Эго, чтобы вообще развиваться, должно отрицать, связывать время, должно останавливать тело. Другими словами, новый человек, которого хочет видеть сам Браун, должен иметь эго, чтобы познать своё тело, а это означает, что эго должно высвободиться из тела и противостоять ему. Это ещё один способ сказать, что ребёнок должен быть заперт в своём опыте, чтобы иметь возможность запечатлеть этот опыт. Когда мы не «останавливаем» ребёнка, у него очень мало ощущения самого себя, он становится автоматом, отражением своего мира, играющим на его собственной поверхности. У нас есть обширная клиническая документация, описывающая этот тип личности, который мы называем психопатом; феноменологически мы поняли это, начиная с «Опыта и природы» Дьюи.
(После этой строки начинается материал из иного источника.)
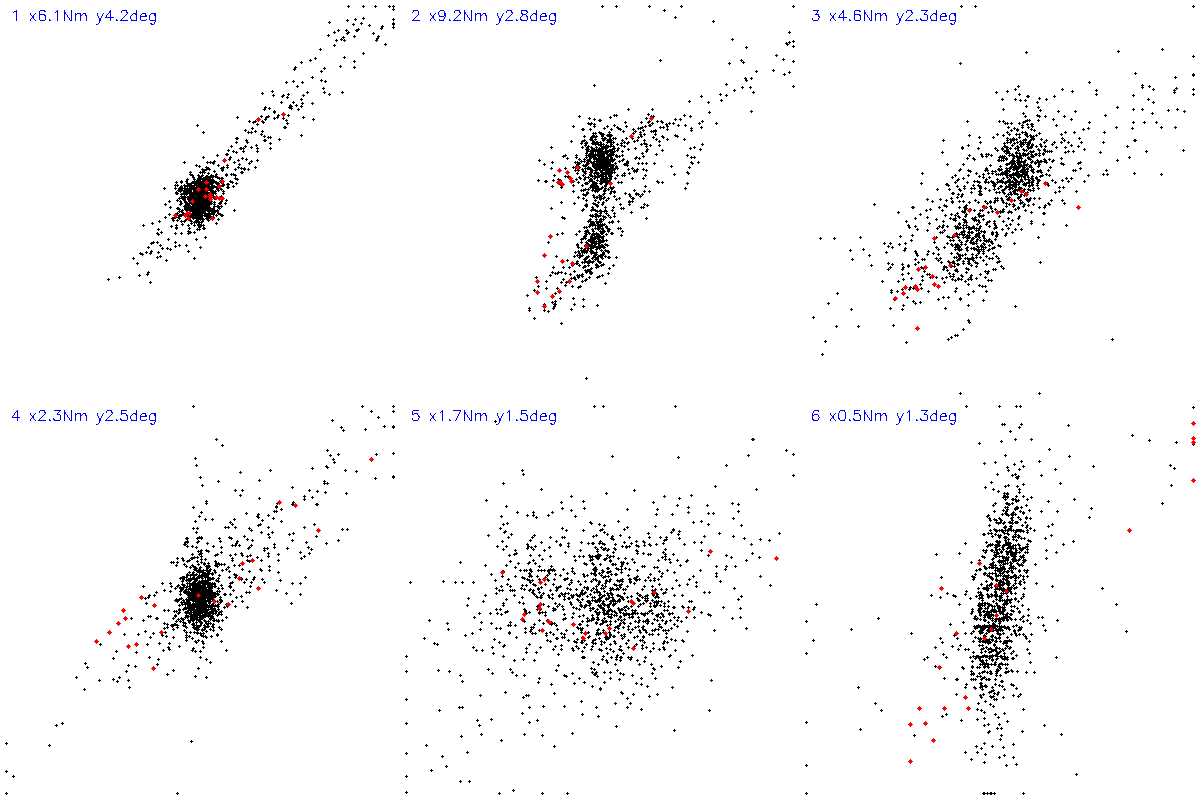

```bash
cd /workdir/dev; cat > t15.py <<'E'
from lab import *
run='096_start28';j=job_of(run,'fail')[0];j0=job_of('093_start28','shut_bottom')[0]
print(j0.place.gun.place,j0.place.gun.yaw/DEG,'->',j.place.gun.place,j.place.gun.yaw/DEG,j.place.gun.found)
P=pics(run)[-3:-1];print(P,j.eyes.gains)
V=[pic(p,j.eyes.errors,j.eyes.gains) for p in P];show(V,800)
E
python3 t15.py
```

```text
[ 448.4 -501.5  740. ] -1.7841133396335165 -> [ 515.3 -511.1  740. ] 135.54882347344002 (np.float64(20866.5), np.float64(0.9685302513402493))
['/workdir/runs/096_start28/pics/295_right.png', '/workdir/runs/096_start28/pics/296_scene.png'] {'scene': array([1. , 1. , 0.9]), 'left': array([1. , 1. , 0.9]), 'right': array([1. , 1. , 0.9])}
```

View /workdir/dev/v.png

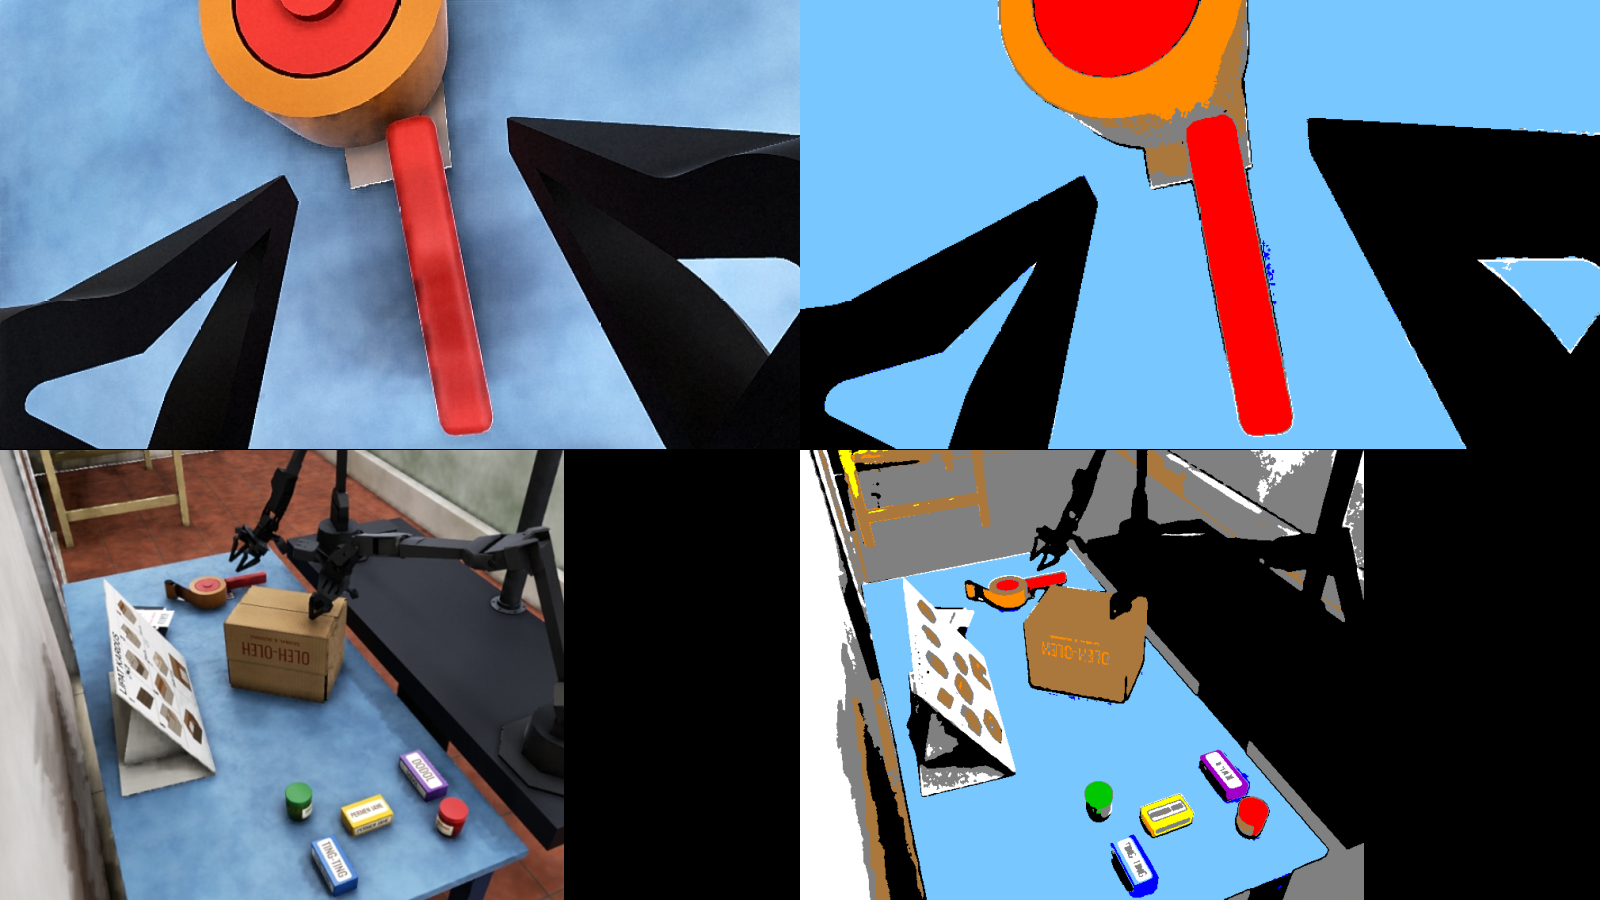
В этом случае тезис Брауна дважды неверен: не только с точки зрения его неспособности понять реальную психодинамику вины, но и с той точки зрения, что он проигнорировал факт того, как ребёнок запечатлевает переживания в своём теле: в потребности развиваться дуалистическим образом, чтобы быть богатым хранилищем жизни.
Для мыслителя широты и проницательности Брауна эти неудачи довольно пугающие, и мы признаём их с чувством неохоты, нежелания находить такие вопиющие упущения у того, кто на самом деле является мыслителем фантастического масштаба. Я меньше расстраиваюсь, когда нахожу похожие упущения у Маркузе, который представляет гораздо менее смелое переосмысление идей Фрейда, но который выдвигает аналогичный призыв к новому типу не подавляемых людей. С одной стороны, Маркузе призывает к революции подавления, потому что он знает, что недостаточно изменить структуру общества, чтобы создать новый мир; психология человека также должна быть изменена. Но, с другой стороны, он признаёт, что отказ от подавления невозможен, потому что есть смерть: «Жестокий факт смерти раз и навсегда отрицает реальность нерепрессивного существования». Заключительные страницы его книги – это реалистичное и печальное признание того, что эго должно выходить за пределы телесных удовольствий, чтобы люди стали людьми. Но убеждённый социальный революционер, который больше всего на свете хочет нового мира и нового человека, не может принять реальность, которую видит. Он по-прежнему верит в возможность некоего «окончательного освобождения», которое также звучит как пустопорожняя, мимолётная мысль. Маркузе даже полностью отворачивается от реалий жизни и увлекается абстракциями: «Люди могут умереть без беспокойства, если они знают, что то, что они любят, защищено от страданий и забвения [новым утопическим обществом]». Как будто люди когда-либо могли это узнать, как будто мы с вами хоть когда-то можем быть уверены, что наши дети не будут уничтожены бессмысленной аварией или что вся планета не будет разбита гигантским метеоритом.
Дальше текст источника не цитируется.